In response to the lack of a nationwide annual open enrollment period for Medigap, some states have implemented legislation that makes it easier for seniors to switch from one Medigap plan to another. Missouri offers an Anniversary Guaranteed Issue Period; seniors who already have Medigap coverage have a 60 day window around their plan anniversary each year during which they can switch to the same plan from any other carrier, guaranteed issue (ie, if you already have Plan F, you can switch to any other carrier’s Plan F during that window).
Maine also provides a guaranteed issue six-month enrollment window during which disabled, under-65 Medicare beneficiaries can enroll in a Medigap plan when they first enroll in Original Medicare. Carriers are not allowed to charge disabled younger enrollees higher premiums than they would charge a 65-year-old enrollee.
Medicare Advantage in Missouri
Medicare Advantage offers Americans health benefits through private plans instead of through Original — or traditional — Medicare (the federal government’s fee-for-service program). These plans are one option for consumers who desire additional benefits beyond what Original Medicare offers, but are not considered a wise option by some consumers who are concerned that government spends more per enrollee on the private plans than it does on its own program.
In 2014 in Missouri, 26 percent of all Medicare recipients chose a Medicare Advantage plan. Missouri ranks #24 among all states for insureds choosing an Advantage plan. Nationwide, 30 percent of Medicare beneficiaries enrolled in a Medicare Advantage program. A full 32 percent of urban dwellers choose them, compared to only 20 percent of rural dwellers, likely due to less access to plans.
Minnesota is the only state where more than half (51 percent) of Medicare eligibles enrolled in a Medicare Advantage plan. Alaska, with only 22 Advantage enrollees, is the only state to have zero percent enrolled in Medicare Advantage. Five more states have Medicare Advantage enrollment (by percentage of the state’s Medicare enrollees) in the single digits: Wyoming with 3 percent, New Hampshire with 6 percent, Vermont and Delaware (both with 7 percent) and Maryland squeaking in with 9 percent.
Stand-alone Medicare Prescription Drug plans
Missouri has 521,570 in stand-alone prescription drug plans.

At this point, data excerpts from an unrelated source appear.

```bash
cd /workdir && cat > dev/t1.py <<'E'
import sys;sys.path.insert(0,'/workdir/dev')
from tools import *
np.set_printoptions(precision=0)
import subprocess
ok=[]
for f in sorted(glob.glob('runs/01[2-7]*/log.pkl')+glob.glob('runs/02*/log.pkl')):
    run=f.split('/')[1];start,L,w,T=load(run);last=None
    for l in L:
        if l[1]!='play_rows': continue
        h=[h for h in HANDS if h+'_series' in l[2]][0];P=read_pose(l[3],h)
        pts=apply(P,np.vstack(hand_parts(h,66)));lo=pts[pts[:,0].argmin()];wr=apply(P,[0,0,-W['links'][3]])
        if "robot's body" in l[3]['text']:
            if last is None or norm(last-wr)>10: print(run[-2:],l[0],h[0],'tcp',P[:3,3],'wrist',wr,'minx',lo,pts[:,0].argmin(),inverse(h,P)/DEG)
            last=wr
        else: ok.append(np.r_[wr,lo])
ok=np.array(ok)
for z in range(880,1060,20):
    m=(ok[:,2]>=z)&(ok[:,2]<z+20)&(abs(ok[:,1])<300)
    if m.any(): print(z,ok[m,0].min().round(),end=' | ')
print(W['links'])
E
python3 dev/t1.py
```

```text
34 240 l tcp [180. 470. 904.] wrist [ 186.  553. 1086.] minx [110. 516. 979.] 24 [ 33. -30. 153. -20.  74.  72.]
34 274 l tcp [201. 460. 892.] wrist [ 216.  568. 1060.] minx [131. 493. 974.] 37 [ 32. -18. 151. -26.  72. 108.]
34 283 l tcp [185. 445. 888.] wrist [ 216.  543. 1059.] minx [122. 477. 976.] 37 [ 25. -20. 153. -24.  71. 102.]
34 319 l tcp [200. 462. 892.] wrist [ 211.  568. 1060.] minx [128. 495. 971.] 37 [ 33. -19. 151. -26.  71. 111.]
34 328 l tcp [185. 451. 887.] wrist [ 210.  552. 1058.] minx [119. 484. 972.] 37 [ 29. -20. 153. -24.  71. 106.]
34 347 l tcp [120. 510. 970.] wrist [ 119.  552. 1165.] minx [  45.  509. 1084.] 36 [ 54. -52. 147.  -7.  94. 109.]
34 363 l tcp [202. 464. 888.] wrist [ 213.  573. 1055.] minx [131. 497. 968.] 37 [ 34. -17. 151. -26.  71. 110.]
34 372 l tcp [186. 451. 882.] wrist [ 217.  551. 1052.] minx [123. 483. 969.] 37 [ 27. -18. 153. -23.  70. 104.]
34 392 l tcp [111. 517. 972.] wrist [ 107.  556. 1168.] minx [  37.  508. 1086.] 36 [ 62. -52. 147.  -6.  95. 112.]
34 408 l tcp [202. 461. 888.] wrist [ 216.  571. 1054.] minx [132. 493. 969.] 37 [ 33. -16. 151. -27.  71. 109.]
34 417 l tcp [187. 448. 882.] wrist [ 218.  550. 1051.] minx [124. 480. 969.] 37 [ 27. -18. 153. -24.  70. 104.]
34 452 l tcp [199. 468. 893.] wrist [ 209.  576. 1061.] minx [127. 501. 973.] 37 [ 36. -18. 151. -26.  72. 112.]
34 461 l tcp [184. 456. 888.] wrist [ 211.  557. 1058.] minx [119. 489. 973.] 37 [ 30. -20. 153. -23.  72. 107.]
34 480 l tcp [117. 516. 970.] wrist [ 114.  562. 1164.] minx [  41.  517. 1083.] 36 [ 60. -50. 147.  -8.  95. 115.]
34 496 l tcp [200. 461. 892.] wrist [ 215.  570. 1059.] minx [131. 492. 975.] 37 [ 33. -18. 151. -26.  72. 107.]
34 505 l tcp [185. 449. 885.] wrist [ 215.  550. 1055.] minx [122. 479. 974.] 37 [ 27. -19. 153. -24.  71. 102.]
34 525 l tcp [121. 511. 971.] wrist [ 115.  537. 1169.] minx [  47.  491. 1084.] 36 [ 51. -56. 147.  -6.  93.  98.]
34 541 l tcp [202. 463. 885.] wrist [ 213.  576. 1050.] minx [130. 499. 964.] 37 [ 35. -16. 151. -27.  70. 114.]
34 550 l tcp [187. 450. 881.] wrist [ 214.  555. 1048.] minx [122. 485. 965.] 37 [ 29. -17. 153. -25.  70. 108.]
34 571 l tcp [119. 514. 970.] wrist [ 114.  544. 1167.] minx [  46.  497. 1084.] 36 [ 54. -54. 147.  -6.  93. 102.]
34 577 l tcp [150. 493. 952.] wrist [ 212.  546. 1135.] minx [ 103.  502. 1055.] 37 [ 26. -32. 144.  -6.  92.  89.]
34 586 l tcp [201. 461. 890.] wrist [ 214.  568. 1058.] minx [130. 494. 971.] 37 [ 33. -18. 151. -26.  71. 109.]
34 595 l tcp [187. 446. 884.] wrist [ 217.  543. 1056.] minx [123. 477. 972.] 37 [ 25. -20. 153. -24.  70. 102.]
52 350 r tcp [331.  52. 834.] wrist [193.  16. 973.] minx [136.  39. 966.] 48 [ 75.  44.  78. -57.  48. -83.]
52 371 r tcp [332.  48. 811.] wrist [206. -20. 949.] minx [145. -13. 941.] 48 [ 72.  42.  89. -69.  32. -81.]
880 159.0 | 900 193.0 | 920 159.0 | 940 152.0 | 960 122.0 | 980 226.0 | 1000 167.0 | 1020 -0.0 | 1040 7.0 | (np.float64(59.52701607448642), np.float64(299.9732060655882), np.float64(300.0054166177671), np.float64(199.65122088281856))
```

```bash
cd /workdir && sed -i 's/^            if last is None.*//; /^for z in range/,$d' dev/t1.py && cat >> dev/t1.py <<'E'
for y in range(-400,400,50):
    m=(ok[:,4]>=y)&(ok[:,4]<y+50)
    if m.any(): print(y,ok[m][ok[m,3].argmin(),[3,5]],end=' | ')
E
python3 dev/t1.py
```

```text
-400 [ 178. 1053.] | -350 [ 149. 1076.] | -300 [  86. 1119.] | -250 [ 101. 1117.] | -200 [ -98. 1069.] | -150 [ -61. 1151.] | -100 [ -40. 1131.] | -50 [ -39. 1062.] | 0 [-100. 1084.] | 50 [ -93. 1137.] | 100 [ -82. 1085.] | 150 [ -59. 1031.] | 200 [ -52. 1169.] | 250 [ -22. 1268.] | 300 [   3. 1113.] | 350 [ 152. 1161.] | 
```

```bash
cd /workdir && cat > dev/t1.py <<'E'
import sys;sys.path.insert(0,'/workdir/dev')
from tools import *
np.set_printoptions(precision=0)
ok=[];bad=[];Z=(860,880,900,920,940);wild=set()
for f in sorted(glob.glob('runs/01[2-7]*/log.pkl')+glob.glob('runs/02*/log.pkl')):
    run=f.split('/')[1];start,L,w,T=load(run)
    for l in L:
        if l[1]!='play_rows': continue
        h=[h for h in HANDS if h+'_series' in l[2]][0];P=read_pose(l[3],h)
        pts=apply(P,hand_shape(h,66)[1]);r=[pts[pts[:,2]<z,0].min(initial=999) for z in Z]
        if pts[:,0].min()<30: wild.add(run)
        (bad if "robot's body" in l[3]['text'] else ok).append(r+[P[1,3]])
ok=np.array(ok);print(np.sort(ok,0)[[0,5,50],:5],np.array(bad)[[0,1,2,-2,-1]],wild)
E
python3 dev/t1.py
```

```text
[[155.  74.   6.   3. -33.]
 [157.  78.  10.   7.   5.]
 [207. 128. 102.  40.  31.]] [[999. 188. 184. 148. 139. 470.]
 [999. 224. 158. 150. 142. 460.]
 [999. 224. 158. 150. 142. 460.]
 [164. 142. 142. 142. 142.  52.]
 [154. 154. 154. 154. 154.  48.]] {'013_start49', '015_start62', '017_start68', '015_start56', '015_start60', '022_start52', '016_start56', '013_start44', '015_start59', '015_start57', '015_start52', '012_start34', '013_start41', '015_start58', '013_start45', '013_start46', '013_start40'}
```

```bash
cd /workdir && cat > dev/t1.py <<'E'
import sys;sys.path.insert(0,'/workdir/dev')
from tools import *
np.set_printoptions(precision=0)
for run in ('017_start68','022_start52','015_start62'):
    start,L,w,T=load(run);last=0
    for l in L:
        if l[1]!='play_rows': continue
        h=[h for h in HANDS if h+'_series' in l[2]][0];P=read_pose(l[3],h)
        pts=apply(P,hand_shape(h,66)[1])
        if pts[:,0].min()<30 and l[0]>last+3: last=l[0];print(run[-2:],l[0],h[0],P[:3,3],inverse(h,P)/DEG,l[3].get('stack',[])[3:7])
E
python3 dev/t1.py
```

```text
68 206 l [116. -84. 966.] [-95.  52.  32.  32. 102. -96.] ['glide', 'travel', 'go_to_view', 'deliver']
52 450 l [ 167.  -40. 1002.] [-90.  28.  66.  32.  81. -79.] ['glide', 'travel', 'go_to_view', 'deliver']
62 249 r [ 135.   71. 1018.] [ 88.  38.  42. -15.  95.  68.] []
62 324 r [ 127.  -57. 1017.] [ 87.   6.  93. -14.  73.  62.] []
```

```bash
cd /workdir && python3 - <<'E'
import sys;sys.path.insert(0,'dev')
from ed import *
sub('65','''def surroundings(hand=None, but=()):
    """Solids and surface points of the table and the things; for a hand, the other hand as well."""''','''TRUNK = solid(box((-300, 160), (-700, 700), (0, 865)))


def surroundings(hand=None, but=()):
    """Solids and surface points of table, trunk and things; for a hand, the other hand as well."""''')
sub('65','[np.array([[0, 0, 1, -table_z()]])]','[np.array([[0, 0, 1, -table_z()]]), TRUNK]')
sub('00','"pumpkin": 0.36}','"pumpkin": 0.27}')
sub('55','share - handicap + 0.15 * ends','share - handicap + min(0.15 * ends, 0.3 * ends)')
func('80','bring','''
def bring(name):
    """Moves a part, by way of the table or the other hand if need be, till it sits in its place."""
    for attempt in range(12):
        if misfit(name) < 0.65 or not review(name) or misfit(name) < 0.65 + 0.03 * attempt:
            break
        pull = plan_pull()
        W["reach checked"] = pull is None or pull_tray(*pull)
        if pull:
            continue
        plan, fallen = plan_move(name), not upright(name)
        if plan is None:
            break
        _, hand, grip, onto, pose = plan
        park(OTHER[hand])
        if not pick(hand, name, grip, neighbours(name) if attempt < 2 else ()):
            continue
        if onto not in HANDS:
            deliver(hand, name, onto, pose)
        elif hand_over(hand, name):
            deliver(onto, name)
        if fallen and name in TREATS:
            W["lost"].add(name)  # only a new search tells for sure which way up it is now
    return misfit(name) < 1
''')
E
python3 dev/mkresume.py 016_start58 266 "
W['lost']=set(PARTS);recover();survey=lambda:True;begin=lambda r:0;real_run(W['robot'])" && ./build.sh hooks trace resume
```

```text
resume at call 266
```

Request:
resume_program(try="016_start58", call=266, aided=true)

The state has 33 plans with premiums ranging from $13 to $138 per month. That amounts to 48 percent of all enrollees in Missouri having a stand-alone Rx plan compared to an average of 47 percent nationally. (Florida is highest with 52 percent.)
Medicare prescription drug coverage — called Medicare Part D — was the result of legislation passed in 2003 and signed into law by President George W. Bush in 2006. It is a bit of a controversial program because it was an unfunded liability — meaning that the vast majority of costs fell on taxpayers — and the law also barred Medicare from negotiating lower drug prices with drug makers.